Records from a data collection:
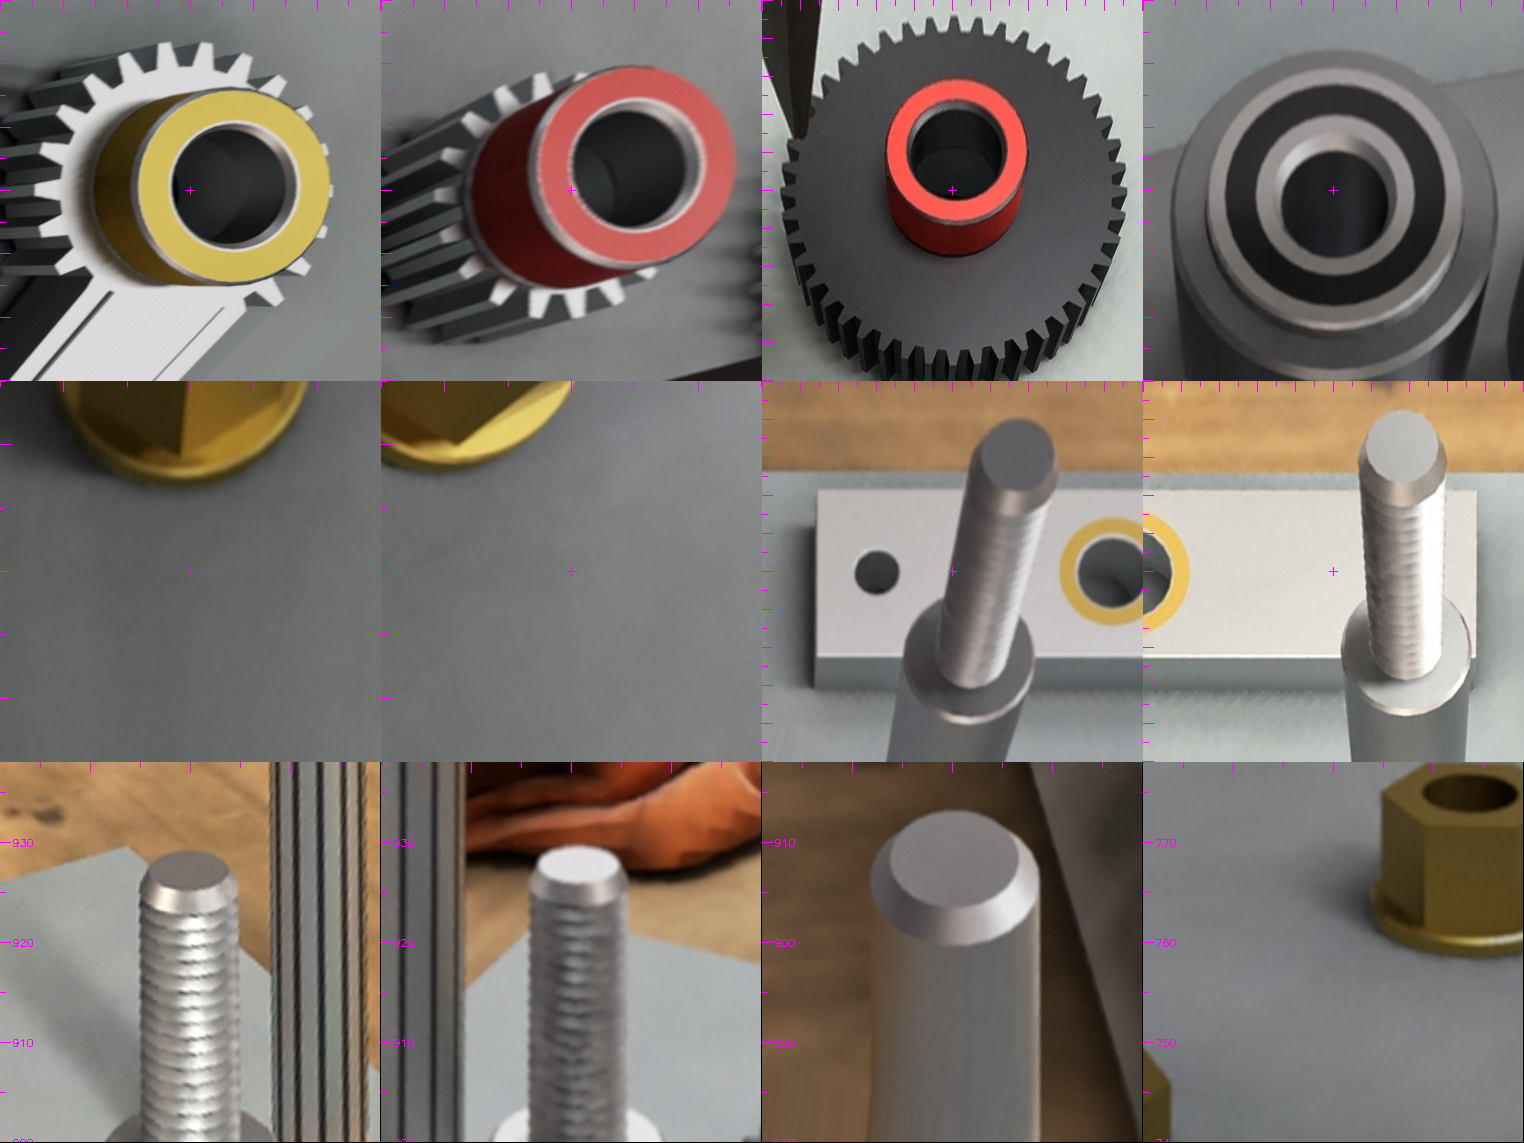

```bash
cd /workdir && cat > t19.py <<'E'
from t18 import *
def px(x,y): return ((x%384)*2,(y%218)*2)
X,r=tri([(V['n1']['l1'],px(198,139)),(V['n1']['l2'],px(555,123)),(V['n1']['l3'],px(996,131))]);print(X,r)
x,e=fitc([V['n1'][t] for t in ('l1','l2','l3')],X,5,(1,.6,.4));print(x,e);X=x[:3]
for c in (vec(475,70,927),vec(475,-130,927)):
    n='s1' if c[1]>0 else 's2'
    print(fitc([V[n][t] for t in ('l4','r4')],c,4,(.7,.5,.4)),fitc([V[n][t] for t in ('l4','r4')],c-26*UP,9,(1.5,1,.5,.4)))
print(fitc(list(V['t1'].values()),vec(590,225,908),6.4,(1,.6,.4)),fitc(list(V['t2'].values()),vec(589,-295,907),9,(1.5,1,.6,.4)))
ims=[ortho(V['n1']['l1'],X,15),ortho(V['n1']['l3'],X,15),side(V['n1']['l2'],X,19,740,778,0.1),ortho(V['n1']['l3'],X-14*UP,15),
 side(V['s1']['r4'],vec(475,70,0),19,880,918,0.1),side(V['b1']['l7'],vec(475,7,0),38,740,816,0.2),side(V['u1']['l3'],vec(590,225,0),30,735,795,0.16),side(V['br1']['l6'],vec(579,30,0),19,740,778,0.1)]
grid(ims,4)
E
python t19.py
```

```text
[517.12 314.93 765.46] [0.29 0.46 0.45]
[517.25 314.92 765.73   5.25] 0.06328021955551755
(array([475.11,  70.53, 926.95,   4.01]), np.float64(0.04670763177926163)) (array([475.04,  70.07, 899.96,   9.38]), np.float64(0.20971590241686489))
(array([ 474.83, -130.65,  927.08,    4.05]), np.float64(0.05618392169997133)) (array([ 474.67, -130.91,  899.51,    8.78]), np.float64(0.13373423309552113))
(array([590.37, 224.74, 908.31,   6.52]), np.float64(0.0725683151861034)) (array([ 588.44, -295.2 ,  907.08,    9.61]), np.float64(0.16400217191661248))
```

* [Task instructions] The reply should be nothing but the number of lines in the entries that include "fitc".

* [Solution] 3